No! it was not that anything like fear affected him; but weakened in body and wearied in mind with a long struggle against many internal adversaries, he listened to the voice of conscience and of equity, making itself heard through the medium of a judgment naturally strong and acute--making itself heard not the less distinctly in the silence of exhausted passions, because in former times the small still voice had been drowned amidst their contending fury.
He felt what it was right to do, and he strove now to do it, however difficult, however painful his own acts might have rendered the task--however fatal to his corporeal frame might be the efforts that he made, and the anxieties he suffered. For the greater part of one whole night he remained eagerly dictating his will to the lawyer Evelyn; providing for his younger son, but endeavouring to strengthen in every way the claim of the elder to his title and estates. He made a solemn declaration of his marriage too; named the day, the spot, the clergyman who had performed it, with scrupulous accuracy, pointed to the woman Bertha as the only surviving witness, and related how the leaf on which the marriage had been inscribed had been cut from the register and how he had forced his young and unhappy wife to give up to him the certificates she had received of their union. He spared himself, in short, in nothing; and again and again he asked eagerly if that declaration and the woman Bertha's testimony would not be sufficient.
The lawyer shook his head doubtingly.

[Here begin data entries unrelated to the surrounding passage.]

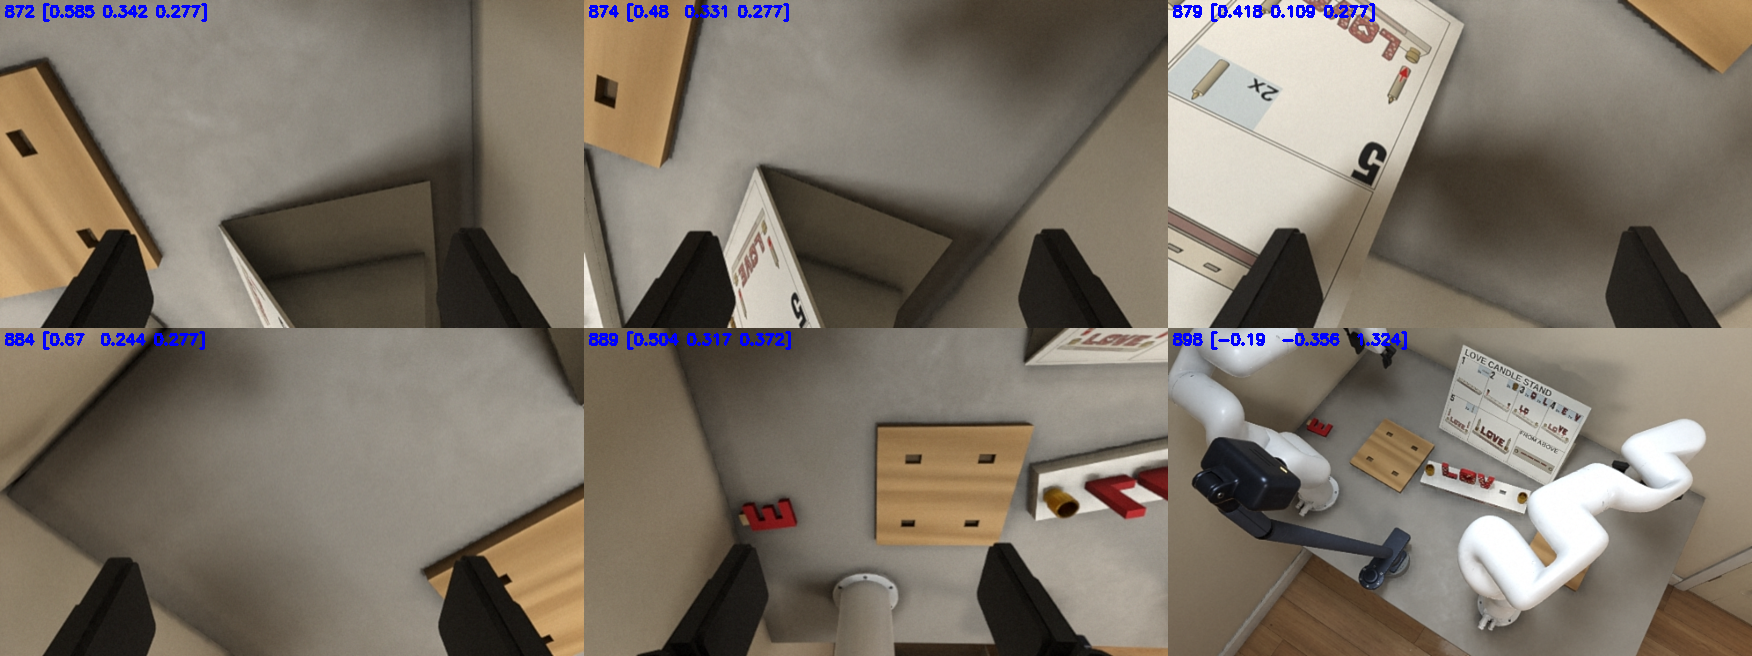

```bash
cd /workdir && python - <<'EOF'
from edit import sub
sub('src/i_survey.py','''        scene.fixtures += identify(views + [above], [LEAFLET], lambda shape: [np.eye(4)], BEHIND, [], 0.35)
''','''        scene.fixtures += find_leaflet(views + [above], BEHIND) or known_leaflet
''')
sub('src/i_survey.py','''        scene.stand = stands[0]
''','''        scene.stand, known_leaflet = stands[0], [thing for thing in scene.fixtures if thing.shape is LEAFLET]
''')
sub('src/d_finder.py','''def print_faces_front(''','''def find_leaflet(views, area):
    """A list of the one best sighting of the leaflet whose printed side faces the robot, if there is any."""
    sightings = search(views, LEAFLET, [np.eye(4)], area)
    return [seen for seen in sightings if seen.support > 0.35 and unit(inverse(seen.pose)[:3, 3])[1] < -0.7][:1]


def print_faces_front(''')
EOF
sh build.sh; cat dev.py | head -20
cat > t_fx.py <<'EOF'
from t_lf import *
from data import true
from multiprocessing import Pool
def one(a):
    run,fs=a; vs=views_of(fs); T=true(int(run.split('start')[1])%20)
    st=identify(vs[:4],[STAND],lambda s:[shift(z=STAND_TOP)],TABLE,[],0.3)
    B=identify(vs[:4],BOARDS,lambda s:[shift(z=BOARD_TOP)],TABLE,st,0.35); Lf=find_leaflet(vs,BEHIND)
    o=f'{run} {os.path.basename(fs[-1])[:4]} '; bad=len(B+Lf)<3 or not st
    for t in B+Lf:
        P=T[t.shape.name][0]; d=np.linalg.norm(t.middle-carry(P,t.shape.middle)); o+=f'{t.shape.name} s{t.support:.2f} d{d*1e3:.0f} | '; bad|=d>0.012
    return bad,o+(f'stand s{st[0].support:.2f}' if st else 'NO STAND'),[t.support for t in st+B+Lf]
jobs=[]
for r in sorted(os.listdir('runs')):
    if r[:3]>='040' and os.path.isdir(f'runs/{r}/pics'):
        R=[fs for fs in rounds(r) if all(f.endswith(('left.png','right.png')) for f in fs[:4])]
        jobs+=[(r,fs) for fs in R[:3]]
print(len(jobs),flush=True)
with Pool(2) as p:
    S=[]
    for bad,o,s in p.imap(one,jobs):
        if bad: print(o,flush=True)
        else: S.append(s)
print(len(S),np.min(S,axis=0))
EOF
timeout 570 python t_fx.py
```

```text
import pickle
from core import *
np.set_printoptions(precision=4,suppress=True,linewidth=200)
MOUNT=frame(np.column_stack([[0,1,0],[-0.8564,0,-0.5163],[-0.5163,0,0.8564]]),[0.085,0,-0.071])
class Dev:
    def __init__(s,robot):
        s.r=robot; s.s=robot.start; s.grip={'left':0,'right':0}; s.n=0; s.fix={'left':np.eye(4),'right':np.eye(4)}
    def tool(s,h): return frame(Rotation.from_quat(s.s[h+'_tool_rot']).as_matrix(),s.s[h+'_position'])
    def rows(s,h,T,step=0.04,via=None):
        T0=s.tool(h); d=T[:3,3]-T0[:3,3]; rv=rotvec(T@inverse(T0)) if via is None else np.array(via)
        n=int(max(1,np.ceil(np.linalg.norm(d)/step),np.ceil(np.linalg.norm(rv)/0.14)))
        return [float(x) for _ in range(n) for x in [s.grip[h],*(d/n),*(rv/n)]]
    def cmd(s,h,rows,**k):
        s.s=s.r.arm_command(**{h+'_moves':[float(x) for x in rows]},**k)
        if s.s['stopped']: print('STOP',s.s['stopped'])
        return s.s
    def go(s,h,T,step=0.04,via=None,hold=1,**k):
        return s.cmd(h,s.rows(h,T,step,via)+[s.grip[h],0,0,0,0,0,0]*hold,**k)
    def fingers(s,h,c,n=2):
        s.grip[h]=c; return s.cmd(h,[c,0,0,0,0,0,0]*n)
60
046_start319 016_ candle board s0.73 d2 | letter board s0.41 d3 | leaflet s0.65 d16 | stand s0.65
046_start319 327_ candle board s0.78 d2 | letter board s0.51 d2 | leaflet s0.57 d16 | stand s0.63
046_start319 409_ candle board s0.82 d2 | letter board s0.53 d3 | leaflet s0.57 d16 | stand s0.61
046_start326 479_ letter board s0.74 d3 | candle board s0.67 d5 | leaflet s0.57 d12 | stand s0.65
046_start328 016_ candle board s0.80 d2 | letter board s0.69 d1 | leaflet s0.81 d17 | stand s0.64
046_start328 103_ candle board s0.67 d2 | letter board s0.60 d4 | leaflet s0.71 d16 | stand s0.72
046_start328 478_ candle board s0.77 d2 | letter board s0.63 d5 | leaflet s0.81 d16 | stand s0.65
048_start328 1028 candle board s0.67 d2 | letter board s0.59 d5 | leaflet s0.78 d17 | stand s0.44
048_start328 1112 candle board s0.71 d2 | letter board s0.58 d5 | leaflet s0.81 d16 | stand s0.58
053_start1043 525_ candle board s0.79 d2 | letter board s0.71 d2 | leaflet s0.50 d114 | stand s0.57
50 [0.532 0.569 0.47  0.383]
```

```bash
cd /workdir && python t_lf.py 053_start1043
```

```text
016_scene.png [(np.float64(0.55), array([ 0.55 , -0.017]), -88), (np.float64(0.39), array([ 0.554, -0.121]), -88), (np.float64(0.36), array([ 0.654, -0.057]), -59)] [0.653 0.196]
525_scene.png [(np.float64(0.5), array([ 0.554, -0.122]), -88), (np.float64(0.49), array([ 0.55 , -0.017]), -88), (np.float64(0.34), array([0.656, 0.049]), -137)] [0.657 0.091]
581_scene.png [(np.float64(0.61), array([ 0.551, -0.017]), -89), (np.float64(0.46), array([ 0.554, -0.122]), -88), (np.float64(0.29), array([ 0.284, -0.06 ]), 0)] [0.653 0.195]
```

The marriage, he said, had been denied for so many years; the woman, too, was an alien and a Roman Catholic, against whom prejudices then ran high. The question involved an ancient peerage and immense property; and, in short, there was every reason to doubt whether the young gentleman's title could be sustained, unless the papers were recovered. If the register itself were not in existence, and the marriage had never been denied, the case might easily have been made good; but, with no trace of such an act in the existing register, and no absolute publication of the marriage, he had many doubts.